- The Washington Times - Saturday, June 22, 2002

From combined dispatches
PARIS A French judge yesterday refused an "anti-racism" group's request for an immediate ban on Italian journalist Oriana Fallaci's new book, which argues that the September 11 attacks shows the true face of Islam.
The Movement Against Racism and for Friendship Between Peoples, also known as MRAP, had asked Judge Herve Stephan to ban the book, "Rage and Pride," saying its contents are an incitement to racial hatred.
Judge Stephan said he saw no point in an urgent ban, because the book had already sold 45,000 copies in France since its publication last month and nearly a million copies in Italy. He referred the case to another court, which is scheduled to hear it July 10.
MRAP, which was founded in 1949 and calls itself a democratic organization, also named French publisher Editions Plon in its complaint. Its leader, Mouloud Aounit, insists that the group believes in freedom of expression. He argues that the book is "racist delirium" that "incites racial violence."
Miss Fallaci, 72, a former war correspondent who is known for candid interviews with world leaders, ended a decade-long, self-imposed silence after September 11 with the book, written in reaction to the terrorist attacks in New York, where she lives.

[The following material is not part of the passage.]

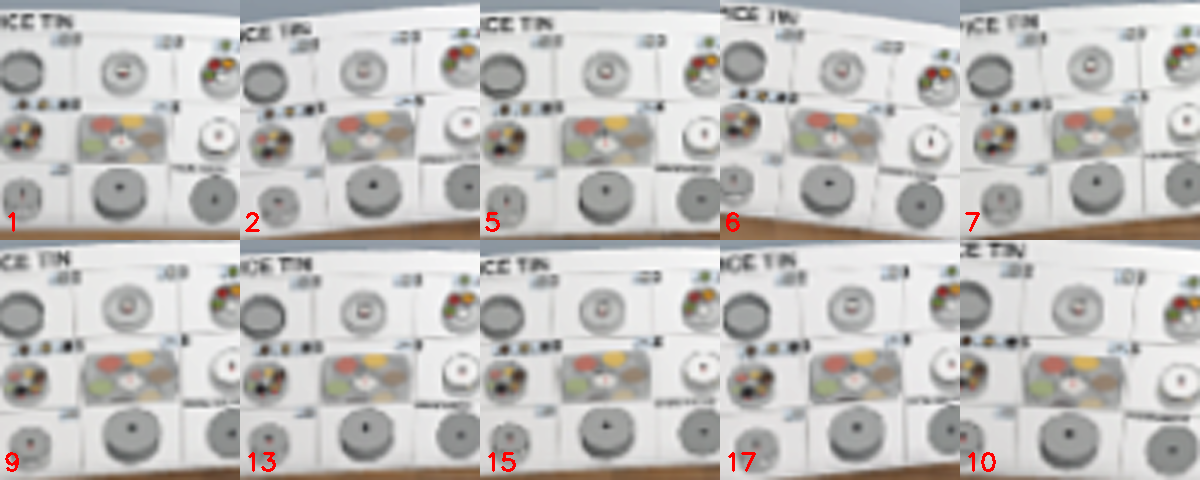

The book, due out in the United States in the fall, contains such provocative statements as assertions that Western civilization is superior to Islam and that Muslim immigrants in the West, who "multiply like rats," are to blame for the rise in crime and prostitution.
"The children of Allah," she writes, "spend their time with their bottoms in the air, praying five times a day."
Earlier this month, Miss Fallaci rejected the accusations against her and denounced recent anti-Jewish violence in France, linked to a spillover of Middle East tensions into the country's Muslim and Jewish populations. "I find it shameful that in France the France of liberty, equality and fraternity synagogues are burned, Jews are terrorized and their cemeteries are profaned," she wrote in a column in the prominent daily newspaper Le Figaro.
Muslim immigrants in France and elsewhere in Western Europe have been blamed for rising crime and anti-Semitic attacks, a development that has fueled recent gains by anti-immigration political parties throughout the continent. Miss Fallaci said she reserves the right to sue MRAP for branding her book "racist." She said she has been receiving death threats.
In addition to MRAP, two other anti-racism groups have complained about the book and asked that a disclaimer be included in every French copy instead of a ban.
The judge refused this plea as well.
Miss Fallaci has interviewed such political figures as former Secretary of State Henry Kissinger, former German Chancellor Willy Brandt, and Ayatollah Ruhollah Khomeini, the late Iranian supreme leader, as well as Playboy mogul Hugh Hefner, Italian film director Federico Fellini and actor Sean Connery.
Mr. Kissinger, who called his Fallaci interview "the most disastrous conversation I ever had with any member of the press," offered the first glimpse into the Austrian-born diplomat's private life.